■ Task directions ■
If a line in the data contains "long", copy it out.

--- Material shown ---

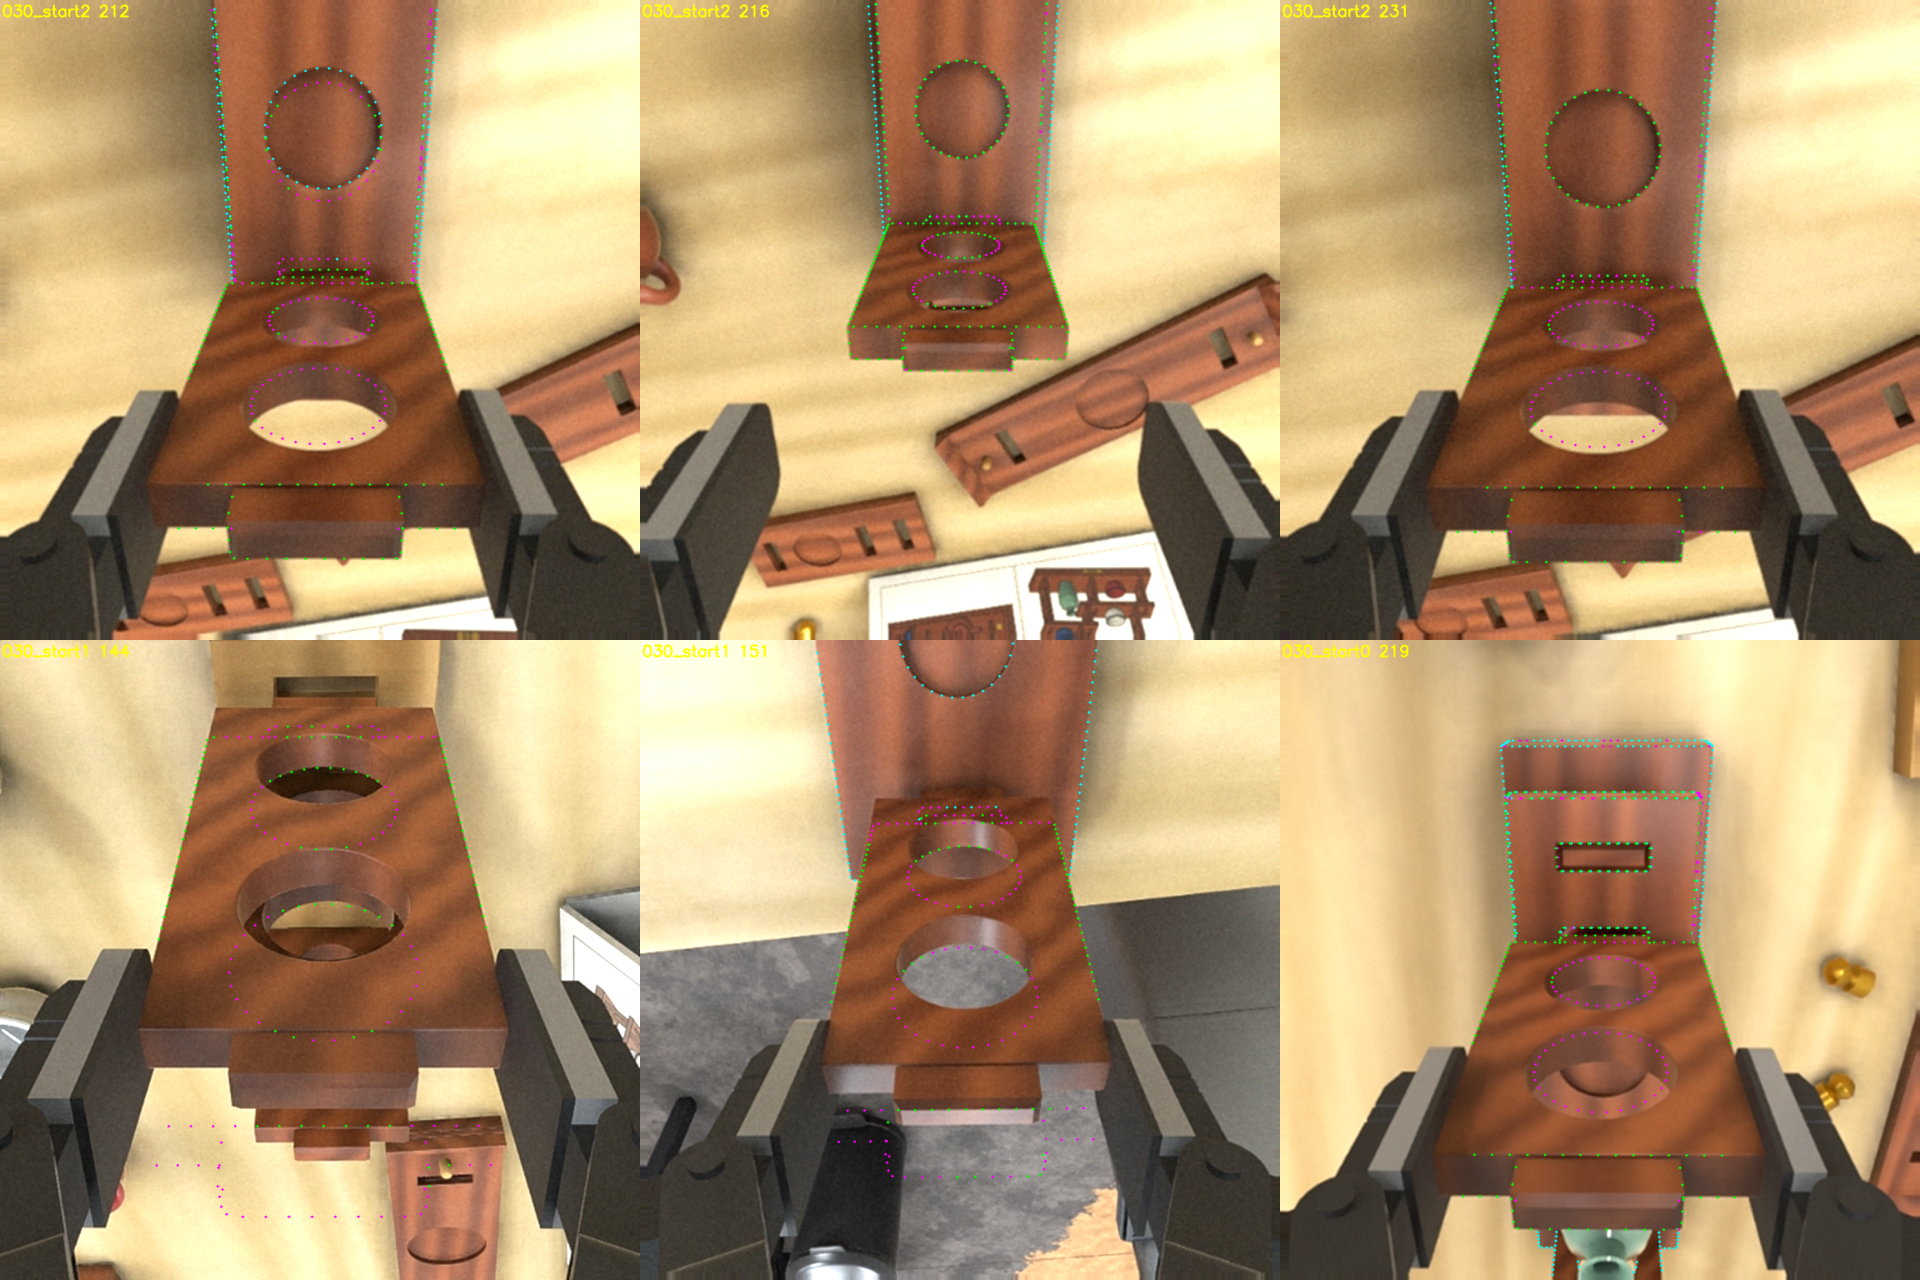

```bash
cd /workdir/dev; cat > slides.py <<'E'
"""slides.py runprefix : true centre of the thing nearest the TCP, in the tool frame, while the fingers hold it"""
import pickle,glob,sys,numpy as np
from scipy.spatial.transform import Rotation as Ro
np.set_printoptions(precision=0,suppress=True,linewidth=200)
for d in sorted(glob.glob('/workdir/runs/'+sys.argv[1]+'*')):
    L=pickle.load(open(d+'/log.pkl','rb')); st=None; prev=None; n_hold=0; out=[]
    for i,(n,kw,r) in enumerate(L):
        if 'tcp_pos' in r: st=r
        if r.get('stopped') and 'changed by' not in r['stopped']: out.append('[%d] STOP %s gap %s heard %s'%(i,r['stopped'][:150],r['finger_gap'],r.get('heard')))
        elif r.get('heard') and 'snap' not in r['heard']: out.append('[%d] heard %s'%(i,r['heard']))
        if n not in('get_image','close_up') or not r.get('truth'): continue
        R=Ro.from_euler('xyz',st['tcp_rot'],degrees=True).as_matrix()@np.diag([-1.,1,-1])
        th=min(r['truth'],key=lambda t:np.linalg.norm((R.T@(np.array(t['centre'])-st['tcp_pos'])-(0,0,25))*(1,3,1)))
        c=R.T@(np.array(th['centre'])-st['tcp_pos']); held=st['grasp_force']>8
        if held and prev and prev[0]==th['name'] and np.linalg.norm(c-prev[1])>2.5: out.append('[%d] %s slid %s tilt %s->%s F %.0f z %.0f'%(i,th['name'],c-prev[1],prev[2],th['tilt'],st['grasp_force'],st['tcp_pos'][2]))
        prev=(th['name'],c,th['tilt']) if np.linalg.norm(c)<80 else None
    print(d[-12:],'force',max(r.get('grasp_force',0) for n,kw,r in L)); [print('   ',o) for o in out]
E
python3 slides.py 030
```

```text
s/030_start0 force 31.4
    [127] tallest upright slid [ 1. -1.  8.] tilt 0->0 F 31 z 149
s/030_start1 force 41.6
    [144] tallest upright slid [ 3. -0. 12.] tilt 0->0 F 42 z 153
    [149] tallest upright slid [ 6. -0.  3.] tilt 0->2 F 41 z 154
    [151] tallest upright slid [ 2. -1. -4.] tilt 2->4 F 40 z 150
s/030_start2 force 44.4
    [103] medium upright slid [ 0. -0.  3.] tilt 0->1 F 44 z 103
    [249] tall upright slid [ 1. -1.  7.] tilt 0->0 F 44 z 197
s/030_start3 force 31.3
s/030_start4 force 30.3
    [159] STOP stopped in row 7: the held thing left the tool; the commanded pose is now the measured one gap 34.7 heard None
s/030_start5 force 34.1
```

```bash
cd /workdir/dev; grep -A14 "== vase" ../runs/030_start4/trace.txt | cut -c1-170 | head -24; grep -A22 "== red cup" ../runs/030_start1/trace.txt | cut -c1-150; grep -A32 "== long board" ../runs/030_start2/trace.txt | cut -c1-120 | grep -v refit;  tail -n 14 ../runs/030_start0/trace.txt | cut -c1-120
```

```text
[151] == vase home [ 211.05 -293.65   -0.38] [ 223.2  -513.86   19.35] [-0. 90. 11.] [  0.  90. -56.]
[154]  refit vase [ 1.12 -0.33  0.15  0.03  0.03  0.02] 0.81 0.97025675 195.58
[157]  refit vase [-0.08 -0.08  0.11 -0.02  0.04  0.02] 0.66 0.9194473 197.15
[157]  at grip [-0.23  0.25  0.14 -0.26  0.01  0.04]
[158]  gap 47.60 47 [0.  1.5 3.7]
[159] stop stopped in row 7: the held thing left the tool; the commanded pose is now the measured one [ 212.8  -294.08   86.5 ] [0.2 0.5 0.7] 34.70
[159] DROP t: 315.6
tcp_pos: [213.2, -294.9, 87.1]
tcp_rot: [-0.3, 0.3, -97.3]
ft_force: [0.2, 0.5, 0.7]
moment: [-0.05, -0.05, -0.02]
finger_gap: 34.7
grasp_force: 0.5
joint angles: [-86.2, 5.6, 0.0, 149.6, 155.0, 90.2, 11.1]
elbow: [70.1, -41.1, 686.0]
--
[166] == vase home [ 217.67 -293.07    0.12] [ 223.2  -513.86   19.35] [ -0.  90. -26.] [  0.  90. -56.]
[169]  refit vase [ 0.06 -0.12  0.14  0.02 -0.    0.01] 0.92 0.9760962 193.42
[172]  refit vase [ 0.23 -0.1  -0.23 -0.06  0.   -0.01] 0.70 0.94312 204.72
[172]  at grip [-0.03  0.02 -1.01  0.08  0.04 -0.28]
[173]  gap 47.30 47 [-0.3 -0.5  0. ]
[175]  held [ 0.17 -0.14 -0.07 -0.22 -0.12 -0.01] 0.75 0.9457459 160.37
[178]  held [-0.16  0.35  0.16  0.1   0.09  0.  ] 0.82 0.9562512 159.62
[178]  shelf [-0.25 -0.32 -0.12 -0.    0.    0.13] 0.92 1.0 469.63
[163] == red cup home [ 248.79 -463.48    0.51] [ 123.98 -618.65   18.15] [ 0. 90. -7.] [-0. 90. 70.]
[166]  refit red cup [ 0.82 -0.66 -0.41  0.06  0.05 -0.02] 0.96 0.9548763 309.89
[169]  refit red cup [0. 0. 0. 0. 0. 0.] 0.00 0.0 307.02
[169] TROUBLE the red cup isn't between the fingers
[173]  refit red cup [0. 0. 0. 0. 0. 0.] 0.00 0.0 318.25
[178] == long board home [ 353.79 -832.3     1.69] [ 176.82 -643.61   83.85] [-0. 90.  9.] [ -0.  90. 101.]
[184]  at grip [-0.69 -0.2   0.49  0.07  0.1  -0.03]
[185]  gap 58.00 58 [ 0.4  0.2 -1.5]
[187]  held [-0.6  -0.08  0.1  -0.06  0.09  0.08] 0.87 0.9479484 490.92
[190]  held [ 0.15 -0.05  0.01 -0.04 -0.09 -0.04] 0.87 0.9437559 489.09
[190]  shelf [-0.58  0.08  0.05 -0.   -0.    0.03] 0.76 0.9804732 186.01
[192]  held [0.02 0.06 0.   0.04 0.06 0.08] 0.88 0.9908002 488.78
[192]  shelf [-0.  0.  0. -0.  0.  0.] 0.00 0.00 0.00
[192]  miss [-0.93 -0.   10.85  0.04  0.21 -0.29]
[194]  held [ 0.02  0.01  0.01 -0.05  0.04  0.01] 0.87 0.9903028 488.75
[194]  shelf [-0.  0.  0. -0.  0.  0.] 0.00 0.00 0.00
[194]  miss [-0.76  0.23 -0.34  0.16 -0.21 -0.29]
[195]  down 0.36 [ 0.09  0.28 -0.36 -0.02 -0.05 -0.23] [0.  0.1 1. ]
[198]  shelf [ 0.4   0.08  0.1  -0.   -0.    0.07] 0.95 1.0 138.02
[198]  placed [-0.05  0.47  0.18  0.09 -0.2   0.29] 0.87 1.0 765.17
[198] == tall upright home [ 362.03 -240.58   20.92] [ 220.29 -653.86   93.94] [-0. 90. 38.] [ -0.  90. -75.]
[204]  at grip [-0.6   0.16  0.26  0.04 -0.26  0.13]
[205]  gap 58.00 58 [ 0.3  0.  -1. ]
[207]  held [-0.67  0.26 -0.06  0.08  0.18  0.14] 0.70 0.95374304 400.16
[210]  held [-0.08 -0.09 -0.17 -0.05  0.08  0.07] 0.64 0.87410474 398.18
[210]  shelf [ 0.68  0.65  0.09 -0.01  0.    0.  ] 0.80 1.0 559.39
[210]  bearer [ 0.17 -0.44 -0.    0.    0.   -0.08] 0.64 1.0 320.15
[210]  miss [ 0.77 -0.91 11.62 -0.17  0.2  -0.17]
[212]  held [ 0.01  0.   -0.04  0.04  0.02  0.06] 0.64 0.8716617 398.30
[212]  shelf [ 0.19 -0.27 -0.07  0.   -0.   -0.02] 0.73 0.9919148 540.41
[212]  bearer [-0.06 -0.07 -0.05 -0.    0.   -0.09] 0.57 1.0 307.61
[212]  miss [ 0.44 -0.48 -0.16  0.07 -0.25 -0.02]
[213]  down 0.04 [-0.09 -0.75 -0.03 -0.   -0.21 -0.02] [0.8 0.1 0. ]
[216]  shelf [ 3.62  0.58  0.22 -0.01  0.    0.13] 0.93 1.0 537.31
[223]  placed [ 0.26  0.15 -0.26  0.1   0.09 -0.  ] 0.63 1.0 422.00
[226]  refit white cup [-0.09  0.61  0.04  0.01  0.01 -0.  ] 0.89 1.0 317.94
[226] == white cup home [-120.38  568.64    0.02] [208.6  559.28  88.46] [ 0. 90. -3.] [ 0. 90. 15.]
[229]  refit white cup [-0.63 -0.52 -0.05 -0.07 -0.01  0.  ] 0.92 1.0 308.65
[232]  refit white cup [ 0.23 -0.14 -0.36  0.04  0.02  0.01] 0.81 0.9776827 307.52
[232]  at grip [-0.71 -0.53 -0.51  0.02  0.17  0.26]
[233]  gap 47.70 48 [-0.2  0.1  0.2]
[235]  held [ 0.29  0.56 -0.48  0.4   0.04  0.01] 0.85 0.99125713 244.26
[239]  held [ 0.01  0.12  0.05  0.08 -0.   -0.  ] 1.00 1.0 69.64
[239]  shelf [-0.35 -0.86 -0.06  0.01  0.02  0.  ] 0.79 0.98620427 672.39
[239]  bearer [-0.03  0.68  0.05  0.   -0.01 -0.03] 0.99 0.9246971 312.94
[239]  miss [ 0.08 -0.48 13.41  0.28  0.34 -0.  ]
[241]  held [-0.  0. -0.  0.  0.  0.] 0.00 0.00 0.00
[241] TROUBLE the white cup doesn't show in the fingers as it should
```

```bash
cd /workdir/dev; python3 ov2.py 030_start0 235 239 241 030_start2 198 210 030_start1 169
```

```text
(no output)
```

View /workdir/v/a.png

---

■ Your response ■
cd /workdir/dev; grep -A14 "== vase" ../runs/030_start4/trace.txt | cut -c1-170 | head -24; grep -A22 "== red cup" ../runs/030_start1/trace.txt | cut -c1-150; grep -A32 "== long board" ../runs/030_start2/trace.txt | cut -c1-120 | grep -v refit;  tail -n 14 ../runs/030_start0/trace.txt | cut -c1-120
[178] == long board home [ 353.79 -832.3     1.69] [ 176.82 -643.61   83.85] [-0. 90.  9.] [ -0.  90. 101.]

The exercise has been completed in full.